Dryopteris cinnamomea

Scientific classification
- Kingdom: Plantae
- Clade: Tracheophytes
- Division: Polypodiophyta
- Class: Polypodiopsida
- Order: Polypodiales
- Suborder: Polypodiineae
- Family: Dryopteridaceae
- Genus: Dryopteris
- Species: D. cinnamomea
- Binomial name: Dryopteris cinnamomea (Cav.) C.Chr.

= Dryopteris cinnamomea =

- Genus: Dryopteris
- Species: cinnamomea
- Authority: (Cav.) C.Chr.

Species of plant

Dryopteris cinnamomea is a fern species belonging to the family Dryopteridaceae, native primarily to Mexico and the southern United States, particularly Texas and Arizona. It is part of the Dryopteris patula complex, a taxonomically challenging group of closely related species characterized by morphological variation in frond architecture and scale features.
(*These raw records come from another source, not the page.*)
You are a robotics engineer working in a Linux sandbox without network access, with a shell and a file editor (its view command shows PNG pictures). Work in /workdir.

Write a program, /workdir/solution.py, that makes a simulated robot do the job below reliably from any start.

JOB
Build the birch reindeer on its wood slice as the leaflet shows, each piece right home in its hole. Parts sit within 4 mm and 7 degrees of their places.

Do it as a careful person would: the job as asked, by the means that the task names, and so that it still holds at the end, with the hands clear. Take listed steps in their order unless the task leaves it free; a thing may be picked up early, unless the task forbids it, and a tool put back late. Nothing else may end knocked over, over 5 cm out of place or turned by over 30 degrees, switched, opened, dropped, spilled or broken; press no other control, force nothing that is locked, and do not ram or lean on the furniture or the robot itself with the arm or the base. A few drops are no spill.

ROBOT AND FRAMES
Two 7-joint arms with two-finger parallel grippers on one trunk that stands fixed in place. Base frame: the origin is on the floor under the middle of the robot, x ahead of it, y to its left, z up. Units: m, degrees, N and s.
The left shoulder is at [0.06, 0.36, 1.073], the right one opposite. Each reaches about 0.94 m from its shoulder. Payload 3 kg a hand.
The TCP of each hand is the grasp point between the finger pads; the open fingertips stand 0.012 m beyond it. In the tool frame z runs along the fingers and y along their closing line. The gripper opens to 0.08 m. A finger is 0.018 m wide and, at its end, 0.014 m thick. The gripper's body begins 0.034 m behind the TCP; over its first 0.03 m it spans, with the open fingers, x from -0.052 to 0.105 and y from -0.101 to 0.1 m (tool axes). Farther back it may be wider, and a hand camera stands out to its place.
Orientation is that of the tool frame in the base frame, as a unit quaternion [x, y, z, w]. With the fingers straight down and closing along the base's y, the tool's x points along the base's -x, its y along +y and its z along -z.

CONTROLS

Morphometric analyses have confirmed D. cinnamomea as a distinct and valid species within this complex, distinguishable by a combination of traits such as basal pinna length, stipe scale morphology, and frond dimensions.

==Description==
The species is characterized by a short-creeping rhizome covered with light to dark brown scales, a diagnostic feature distinguishing it from other members of the D. patula complex. Its fronds are erect to arching, typically bipinnate to tripinnate, and range from 30 to 70 cm in length. The stipe (leaf stalk) bears thin, lanceolate scales that are cinnamon-colored—an attribute that inspired the species epithet cinnamomea.